As provided in Fryman v. Electric Steam Radiator Corp.,9 "`deliberate intention' [has been interpreted to mean] that the employer must have determined to injure an employee and used some means appropriate to that end, and there must be specific intent."10 "`The defendant who acts in the belief or consciousness that the act is causing an appreciable risk of harm to another may be negligent, and if the risk is great the conduct may be characterized as reckless or wanton, but it is not an intentional wrong.'"11

The United States District Court for the Eastern District of Kentucky recently encountered the exception to the exclusivity provision of the Kentucky Workers' Compensation Act and determined that without evidence that the employers acted to harm employees, evidence that the employers knew that employees would be exposed to chemicals that caused cancer but did not take measures to reduce or alleviate risks, was insufficient to give rise to a tort cause of action under the deliberate intention exception to the exclusivity provision of Kentucky's Workers' Compensation Act.12

In Tennessee, where a deliberate intention must also be established to avoid the exclusivity of the Workers' Compensation Act, evidence of an employer's failure to follow safety regulations and a history of disregarding safety regulations13 or permitting dangerous working conditions14 has been found insufficient to establish that an employer had actual intent to injure an employee.
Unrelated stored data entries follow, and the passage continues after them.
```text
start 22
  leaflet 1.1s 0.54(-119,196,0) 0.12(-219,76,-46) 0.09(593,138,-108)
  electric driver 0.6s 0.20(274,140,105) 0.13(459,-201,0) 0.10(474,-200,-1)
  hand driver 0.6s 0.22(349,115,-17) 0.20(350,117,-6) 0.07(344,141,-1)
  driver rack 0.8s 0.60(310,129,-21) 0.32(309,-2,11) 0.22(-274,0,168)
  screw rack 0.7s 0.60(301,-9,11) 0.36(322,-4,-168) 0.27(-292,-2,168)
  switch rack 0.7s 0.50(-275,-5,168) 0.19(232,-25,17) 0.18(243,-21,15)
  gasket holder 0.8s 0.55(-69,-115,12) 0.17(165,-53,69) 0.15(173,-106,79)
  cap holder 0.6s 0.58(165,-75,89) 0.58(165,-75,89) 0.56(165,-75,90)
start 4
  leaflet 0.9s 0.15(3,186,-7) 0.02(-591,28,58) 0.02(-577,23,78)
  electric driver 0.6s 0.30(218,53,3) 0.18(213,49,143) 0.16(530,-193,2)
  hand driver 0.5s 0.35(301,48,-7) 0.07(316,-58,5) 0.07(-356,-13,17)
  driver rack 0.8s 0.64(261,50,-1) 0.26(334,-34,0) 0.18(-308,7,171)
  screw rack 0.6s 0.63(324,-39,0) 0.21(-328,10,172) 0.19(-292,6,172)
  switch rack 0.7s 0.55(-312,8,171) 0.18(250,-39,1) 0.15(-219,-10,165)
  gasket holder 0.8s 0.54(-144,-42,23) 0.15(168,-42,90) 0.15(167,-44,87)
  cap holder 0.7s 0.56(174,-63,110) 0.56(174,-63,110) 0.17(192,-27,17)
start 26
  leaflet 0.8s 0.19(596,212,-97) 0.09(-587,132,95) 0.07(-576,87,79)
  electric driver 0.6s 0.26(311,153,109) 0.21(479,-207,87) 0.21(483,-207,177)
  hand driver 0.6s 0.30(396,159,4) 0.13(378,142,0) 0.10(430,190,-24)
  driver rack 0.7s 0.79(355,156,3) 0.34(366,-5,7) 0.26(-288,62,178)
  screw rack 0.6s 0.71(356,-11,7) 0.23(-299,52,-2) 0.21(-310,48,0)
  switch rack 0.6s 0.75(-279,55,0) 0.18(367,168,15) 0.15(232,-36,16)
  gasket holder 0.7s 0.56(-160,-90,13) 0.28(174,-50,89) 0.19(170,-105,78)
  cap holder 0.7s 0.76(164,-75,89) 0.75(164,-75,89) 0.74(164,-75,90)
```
Many other states in which Workers' Compensation exclusivity is abrogated when the employer intentionally causes injury or death, have concluded that violations of OSHA regulations or other safety standards alone do not rise to the level of an intentional wrong necessary to overcome the Workers' Compensation exclusivity provisions15 because mere knowledge and appreciation of the risk involved in an act is not the same as the intent to cause the injury.16 Mere carelessness or negligence, however gross, wanton or reckless, does not establish such intent.17

From a review of the trial proceedings and the evidence presented therein, we determine that the trial court's grant of JNOV was appropriate, as "it is the...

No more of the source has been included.